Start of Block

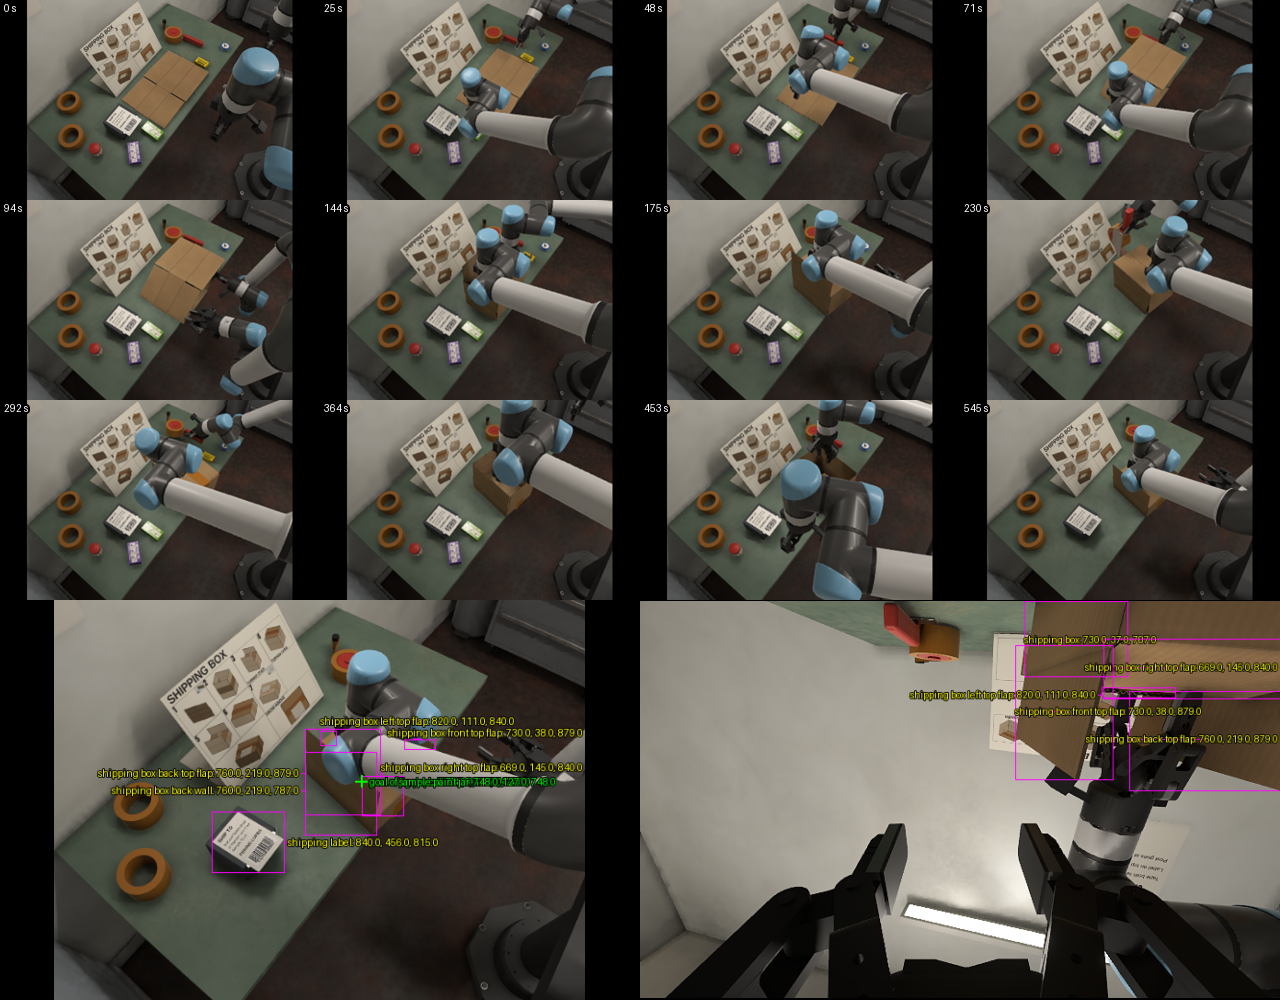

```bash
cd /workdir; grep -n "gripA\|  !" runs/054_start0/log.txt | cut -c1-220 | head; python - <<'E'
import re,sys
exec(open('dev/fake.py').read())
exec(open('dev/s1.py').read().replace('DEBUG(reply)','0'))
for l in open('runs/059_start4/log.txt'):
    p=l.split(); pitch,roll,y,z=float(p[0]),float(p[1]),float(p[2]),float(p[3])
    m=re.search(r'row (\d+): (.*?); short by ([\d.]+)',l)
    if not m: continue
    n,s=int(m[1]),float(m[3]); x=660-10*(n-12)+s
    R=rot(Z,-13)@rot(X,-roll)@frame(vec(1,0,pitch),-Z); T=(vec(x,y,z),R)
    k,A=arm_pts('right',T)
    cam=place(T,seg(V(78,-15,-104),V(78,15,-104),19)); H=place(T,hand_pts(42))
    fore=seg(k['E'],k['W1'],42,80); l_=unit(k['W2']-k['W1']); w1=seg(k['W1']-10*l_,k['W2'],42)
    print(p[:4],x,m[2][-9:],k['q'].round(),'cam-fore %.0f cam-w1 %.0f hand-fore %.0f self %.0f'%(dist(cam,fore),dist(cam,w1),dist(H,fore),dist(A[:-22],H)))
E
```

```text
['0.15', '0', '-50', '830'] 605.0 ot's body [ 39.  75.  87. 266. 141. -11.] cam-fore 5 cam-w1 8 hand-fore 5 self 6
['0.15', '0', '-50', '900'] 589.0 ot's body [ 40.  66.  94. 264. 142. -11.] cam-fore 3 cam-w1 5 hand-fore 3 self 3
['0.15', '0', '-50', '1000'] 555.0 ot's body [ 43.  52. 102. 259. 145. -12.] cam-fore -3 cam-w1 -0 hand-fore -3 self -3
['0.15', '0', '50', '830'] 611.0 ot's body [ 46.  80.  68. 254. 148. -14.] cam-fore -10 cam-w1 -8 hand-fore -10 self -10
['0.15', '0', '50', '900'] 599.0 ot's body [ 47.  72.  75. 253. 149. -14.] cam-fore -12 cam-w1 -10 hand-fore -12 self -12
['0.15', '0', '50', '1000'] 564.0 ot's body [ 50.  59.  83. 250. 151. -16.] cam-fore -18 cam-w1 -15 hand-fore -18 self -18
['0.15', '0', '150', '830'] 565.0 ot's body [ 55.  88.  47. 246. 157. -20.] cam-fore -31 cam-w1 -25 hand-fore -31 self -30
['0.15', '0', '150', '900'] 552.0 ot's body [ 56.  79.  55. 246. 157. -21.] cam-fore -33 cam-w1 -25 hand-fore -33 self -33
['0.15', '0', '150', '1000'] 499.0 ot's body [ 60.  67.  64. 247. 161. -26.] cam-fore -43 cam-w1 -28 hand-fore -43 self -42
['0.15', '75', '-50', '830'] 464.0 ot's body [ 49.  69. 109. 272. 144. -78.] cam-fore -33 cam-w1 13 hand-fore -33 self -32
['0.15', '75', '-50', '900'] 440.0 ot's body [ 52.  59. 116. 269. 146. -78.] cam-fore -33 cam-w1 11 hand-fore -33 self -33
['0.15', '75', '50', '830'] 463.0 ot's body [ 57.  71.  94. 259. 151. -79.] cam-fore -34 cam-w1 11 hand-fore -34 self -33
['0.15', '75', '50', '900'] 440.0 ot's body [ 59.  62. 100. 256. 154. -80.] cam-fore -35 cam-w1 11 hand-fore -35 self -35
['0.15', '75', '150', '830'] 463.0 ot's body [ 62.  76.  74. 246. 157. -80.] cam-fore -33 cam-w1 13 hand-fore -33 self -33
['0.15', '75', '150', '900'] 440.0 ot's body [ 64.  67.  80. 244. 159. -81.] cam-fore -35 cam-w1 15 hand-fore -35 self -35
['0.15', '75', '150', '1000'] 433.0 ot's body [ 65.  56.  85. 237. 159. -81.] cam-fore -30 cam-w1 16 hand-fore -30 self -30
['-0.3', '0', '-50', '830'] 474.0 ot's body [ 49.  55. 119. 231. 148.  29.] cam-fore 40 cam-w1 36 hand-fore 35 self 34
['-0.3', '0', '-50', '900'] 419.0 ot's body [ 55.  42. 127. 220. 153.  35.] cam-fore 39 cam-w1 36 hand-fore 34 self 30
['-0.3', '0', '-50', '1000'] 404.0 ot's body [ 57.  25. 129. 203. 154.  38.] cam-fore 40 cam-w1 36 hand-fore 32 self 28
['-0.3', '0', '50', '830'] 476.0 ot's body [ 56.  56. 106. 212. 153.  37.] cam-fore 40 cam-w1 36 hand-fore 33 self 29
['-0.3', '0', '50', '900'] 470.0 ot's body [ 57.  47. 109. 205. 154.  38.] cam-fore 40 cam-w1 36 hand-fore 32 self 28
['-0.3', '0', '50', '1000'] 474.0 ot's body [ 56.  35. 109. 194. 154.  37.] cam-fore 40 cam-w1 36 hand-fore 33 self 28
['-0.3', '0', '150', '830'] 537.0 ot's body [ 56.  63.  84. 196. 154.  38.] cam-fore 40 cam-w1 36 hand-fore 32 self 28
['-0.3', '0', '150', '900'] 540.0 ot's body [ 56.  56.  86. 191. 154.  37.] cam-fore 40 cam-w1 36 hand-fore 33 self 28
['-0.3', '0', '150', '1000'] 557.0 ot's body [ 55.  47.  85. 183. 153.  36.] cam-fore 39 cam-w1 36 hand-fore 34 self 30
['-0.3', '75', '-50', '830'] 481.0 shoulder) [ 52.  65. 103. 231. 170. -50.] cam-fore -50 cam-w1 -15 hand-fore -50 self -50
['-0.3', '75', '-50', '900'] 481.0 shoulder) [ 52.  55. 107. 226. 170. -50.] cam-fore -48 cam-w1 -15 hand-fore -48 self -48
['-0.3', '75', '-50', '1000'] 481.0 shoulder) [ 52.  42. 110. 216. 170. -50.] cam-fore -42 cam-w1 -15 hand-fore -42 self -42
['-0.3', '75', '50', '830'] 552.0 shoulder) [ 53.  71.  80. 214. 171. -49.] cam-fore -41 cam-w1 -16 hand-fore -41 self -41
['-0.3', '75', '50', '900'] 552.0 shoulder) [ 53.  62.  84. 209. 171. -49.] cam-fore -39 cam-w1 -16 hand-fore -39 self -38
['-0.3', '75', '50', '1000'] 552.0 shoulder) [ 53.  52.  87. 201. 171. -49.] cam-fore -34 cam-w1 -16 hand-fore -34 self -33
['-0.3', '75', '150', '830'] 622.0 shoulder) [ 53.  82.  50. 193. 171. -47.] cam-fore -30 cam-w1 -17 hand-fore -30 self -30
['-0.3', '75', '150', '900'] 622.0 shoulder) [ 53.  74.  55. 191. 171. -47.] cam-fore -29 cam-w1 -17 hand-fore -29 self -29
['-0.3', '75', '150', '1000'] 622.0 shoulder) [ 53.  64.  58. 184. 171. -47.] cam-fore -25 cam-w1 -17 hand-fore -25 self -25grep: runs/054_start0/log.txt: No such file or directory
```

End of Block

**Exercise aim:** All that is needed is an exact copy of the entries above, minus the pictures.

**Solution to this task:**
```bash
cd /workdir; grep -n "gripA\|  !" runs/054_start0/log.txt | cut -c1-220 | head; python - <<'E'
import re,sys
exec(open('dev/fake.py').read())
exec(open('dev/s1.py').read().replace('DEBUG(reply)','0'))
for l in open('runs/059_start4/log.txt'):
    p=l.split(); pitch,roll,y,z=float(p[0]),float(p[1]),float(p[2]),float(p[3])
    m=re.search(r'row (\d+): (.*?); short by ([\d.]+)',l)
    if not m: continue
    n,s=int(m[1]),float(m[3]); x=660-10*(n-12)+s
    R=rot(Z,-13)@rot(X,-roll)@frame(vec(1,0,pitch),-Z); T=(vec(x,y,z),R)
    k,A=arm_pts('right',T)
    cam=place(T,seg(V(78,-15,-104),V(78,15,-104),19)); H=place(T,hand_pts(42))
    fore=seg(k['E'],k['W1'],42,80); l_=unit(k['W2']-k['W1']); w1=seg(k['W1']-10*l_,k['W2'],42)
    print(p[:4],x,m[2][-9:],k['q'].round(),'cam-fore %.0f cam-w1 %.0f hand-fore %.0f self %.0f'%(dist(cam,fore),dist(cam,w1),dist(H,fore),dist(A[:-22],H)))
E
```

```text
['0.15', '0', '-50', '830'] 605.0 ot's body [ 39.  75.  87. 266. 141. -11.] cam-fore 5 cam-w1 8 hand-fore 5 self 6
['0.15', '0', '-50', '900'] 589.0 ot's body [ 40.  66.  94. 264. 142. -11.] cam-fore 3 cam-w1 5 hand-fore 3 self 3
['0.15', '0', '-50', '1000'] 555.0 ot's body [ 43.  52. 102. 259. 145. -12.] cam-fore -3 cam-w1 -0 hand-fore -3 self -3
['0.15', '0', '50', '830'] 611.0 ot's body [ 46.  80.  68. 254. 148. -14.] cam-fore -10 cam-w1 -8 hand-fore -10 self -10
['0.15', '0', '50', '900'] 599.0 ot's body [ 47.  72.  75. 253. 149. -14.] cam-fore -12 cam-w1 -10 hand-fore -12 self -12
['0.15', '0', '50', '1000'] 564.0 ot's body [ 50.  59.  83. 250. 151. -16.] cam-fore -18 cam-w1 -15 hand-fore -18 self -18
['0.15', '0', '150', '830'] 565.0 ot's body [ 55.  88.  47. 246. 157. -20.] cam-fore -31 cam-w1 -25 hand-fore -31 self -30
['0.15', '0', '150', '900'] 552.0 ot's body [ 56.  79.  55. 246. 157. -21.] cam-fore -33 cam-w1 -25 hand-fore -33 self -33
['0.15', '0', '150', '1000'] 499.0 ot's body [ 60.  67.  64. 247. 161. -26.] cam-fore -43 cam-w1 -28 hand-fore -43 self -42
['0.15', '75', '-50', '830'] 464.0 ot's body [ 49.  69. 109. 272. 144. -78.] cam-fore -33 cam-w1 13 hand-fore -33 self -32
['0.15', '75', '-50', '900'] 440.0 ot's body [ 52.  59. 116. 269. 146. -78.] cam-fore -33 cam-w1 11 hand-fore -33 self -33
['0.15', '75', '50', '830'] 463.0 ot's body [ 57.  71.  94. 259. 151. -79.] cam-fore -34 cam-w1 11 hand-fore -34 self -33
['0.15', '75', '50', '900'] 440.0 ot's body [ 59.  62. 100. 256. 154. -80.] cam-fore -35 cam-w1 11 hand-fore -35 self -35
['0.15', '75', '150', '830'] 463.0 ot's body [ 62.  76.  74. 246. 157. -80.] cam-fore -33 cam-w1 13 hand-fore -33 self -33
['0.15', '75', '150', '900'] 440.0 ot's body [ 64.  67.  80. 244. 159. -81.] cam-fore -35 cam-w1 15 hand-fore -35 self -35
['0.15', '75', '150', '1000'] 433.0 ot's body [ 65.  56.  85. 237. 159. -81.] cam-fore -30 cam-w1 16 hand-fore -30 self -30
['-0.3', '0', '-50', '830'] 474.0 ot's body [ 49.  55. 119. 231. 148.  29.] cam-fore 40 cam-w1 36 hand-fore 35 self 34
['-0.3', '0', '-50', '900'] 419.0 ot's body [ 55.  42. 127. 220. 153.  35.] cam-fore 39 cam-w1 36 hand-fore 34 self 30
['-0.3', '0', '-50', '1000'] 404.0 ot's body [ 57.  25. 129. 203. 154.  38.] cam-fore 40 cam-w1 36 hand-fore 32 self 28
['-0.3', '0', '50', '830'] 476.0 ot's body [ 56.  56. 106. 212. 153.  37.] cam-fore 40 cam-w1 36 hand-fore 33 self 29
['-0.3', '0', '50', '900'] 470.0 ot's body [ 57.  47. 109. 205. 154.  38.] cam-fore 40 cam-w1 36 hand-fore 32 self 28
['-0.3', '0', '50', '1000'] 474.0 ot's body [ 56.  35. 109. 194. 154.  37.] cam-fore 40 cam-w1 36 hand-fore 33 self 28
['-0.3', '0', '150', '830'] 537.0 ot's body [ 56.  63.  84. 196. 154.  38.] cam-fore 40 cam-w1 36 hand-fore 32 self 28
['-0.3', '0', '150', '900'] 540.0 ot's body [ 56.  56.  86. 191. 154.  37.] cam-fore 40 cam-w1 36 hand-fore 33 self 28
['-0.3', '0', '150', '1000'] 557.0 ot's body [ 55.  47.  85. 183. 153.  36.] cam-fore 39 cam-w1 36 hand-fore 34 self 30
['-0.3', '75', '-50', '830'] 481.0 shoulder) [ 52.  65. 103. 231. 170. -50.] cam-fore -50 cam-w1 -15 hand-fore -50 self -50
['-0.3', '75', '-50', '900'] 481.0 shoulder) [ 52.  55. 107. 226. 170. -50.] cam-fore -48 cam-w1 -15 hand-fore -48 self -48
['-0.3', '75', '-50', '1000'] 481.0 shoulder) [ 52.  42. 110. 216. 170. -50.] cam-fore -42 cam-w1 -15 hand-fore -42 self -42
['-0.3', '75', '50', '830'] 552.0 shoulder) [ 53.  71.  80. 214. 171. -49.] cam-fore -41 cam-w1 -16 hand-fore -41 self -41
['-0.3', '75', '50', '900'] 552.0 shoulder) [ 53.  62.  84. 209. 171. -49.] cam-fore -39 cam-w1 -16 hand-fore -39 self -38
['-0.3', '75', '50', '1000'] 552.0 shoulder) [ 53.  52.  87. 201. 171. -49.] cam-fore -34 cam-w1 -16 hand-fore -34 self -33
['-0.3', '75', '150', '830'] 622.0 shoulder) [ 53.  82.  50. 193. 171. -47.] cam-fore -30 cam-w1 -17 hand-fore -30 self -30
['-0.3', '75', '150', '900'] 622.0 shoulder) [ 53.  74.  55. 191. 171. -47.] cam-fore -29 cam-w1 -17 hand-fore -29 self -29
['-0.3', '75', '150', '1000'] 622.0 shoulder) [ 53.  64.  58. 184. 171. -47.] cam-fore -25 cam-w1 -17 hand-fore -25 self -25grep: runs/054_start0/log.txt: No such file or directory
```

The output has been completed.